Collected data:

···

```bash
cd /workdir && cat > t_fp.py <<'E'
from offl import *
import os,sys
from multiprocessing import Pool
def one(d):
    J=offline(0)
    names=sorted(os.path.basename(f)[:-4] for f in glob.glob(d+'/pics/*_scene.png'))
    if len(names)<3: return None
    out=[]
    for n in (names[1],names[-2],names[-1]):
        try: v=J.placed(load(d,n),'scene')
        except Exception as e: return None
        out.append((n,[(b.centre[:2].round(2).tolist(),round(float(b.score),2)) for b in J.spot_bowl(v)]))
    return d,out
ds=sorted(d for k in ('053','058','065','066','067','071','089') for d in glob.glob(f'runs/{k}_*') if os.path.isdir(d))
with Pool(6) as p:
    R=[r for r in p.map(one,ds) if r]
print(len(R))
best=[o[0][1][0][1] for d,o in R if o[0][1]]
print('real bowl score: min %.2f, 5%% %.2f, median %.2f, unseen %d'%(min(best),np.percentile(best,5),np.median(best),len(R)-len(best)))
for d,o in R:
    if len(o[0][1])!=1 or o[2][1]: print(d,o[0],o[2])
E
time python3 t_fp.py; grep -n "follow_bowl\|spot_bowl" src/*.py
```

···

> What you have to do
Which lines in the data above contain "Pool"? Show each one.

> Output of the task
from multiprocessing import Pool
with Pool(6) as p:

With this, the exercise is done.